If the template has been updated since you first created your website from it, you may want to pull in the updates.
👤 Your version of the template is located in the CITATION.cff
file in your website repo.
✨ The latest version of the template can be found in the main CITATION.cff
file here.
📋 A high-level description of changes for each version can be found in the main CHANGELOG.md
file here.
{% hint style="info" %}
For convenience and familiarity, we also duplicate the template version info in GitHub tags and releases, but we consider the CITATION.cff
file to be the source of truth.
Tags/releases do not get transferred when generating from a template, and comparing commit hashes is not ergonomic, so we opted to have the version plainly specified in a file the user should always keep in their repo.
{% endhint %}
If you are coming from a pre-release version of the template (< v1.0.0
), we strongly recommend just starting from scratch and not even attempting the merge instructions below. It will be quicker, easier, and less error-prone. Forget everything you know, start a new copy of the template, read through and follow the new docs, and judiciously copy and modify code from your old site into your new site. We know this is frustrating, but we think the upgrade is worth it.
If you can't or don't want to start from scratch, go through the merge instructions below, then go run the setup instructions and custom domain instructions if applicable.

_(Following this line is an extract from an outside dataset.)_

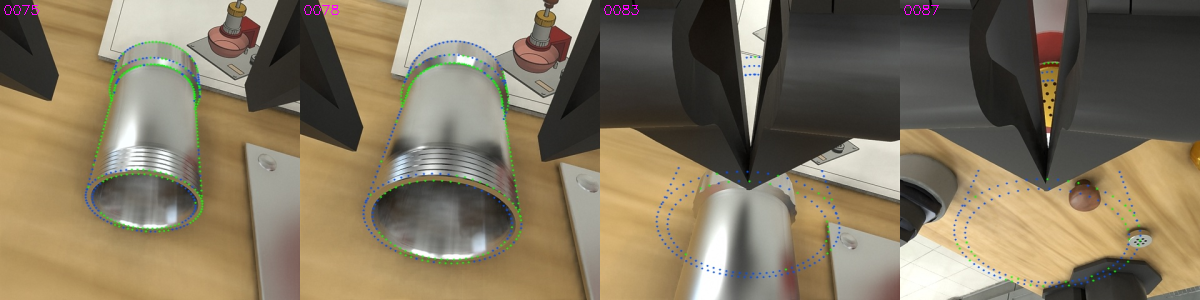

First, begin a merge of the latest template repo into your website repo. The method to do this depends on whether you generated or forked from the template:
{% tabs %} {% tab title="Generated" %} Based on this post:
git remote add template https://github.com/greenelab/lab-website-template
git fetch --all
git merge template/main --allow-unrelated-histories
{% endtab %}
{% tab title="Forked" %} Based on this article:
git remote add upstream https://github.com/greenelab/lab-website-template
git fetch upstream
git merge upstream/main
{% endtab %} {% endtabs %}
{% hint style="info" %} Because this is a template and not an installable package, updating it can unfortunately be difficult. This process is very tricky, even for the maintainers of this template. When doing this, carefully check every page and section on your site before publishing the changes. We can help you if you have trouble. {% endhint %}
After you've started a merge, you'll mostly likely have to resolve some merge conflicts.
If you generated your website, you'll have to resolve all of the conflicts manually. This is because generating from a template starts a completely new, unrelated Git repo with no shared commit history, so Git has a difficult time automating the process.
If you forked your website, the process should be a little bit easier, but you'll still probably have to manually resolve some conflicts.
We'll assume you already know how to perform a merge conflict resolution in your Git interface of choice.
The hard part is carefully picking out which changes to accept. This essentially boils down to distinguishing between template content and user content. For template content, you want to "accept incoming/their changes" (pull in updates from the template). For user content, you want to "accept current/our changes" (keep the current content in your repo). There is also template repo only content, which you should be careful not to re-add.
Sometimes updates to the template will be "breaking changes" and will affect your user content, like a component parameter being renamed. Be sure to check the changelog for these changes. You may have also made modifications to template code, like tweaking the appearance of a component. In these cases, you'll have to judiciously decide how or if to merge in the updates.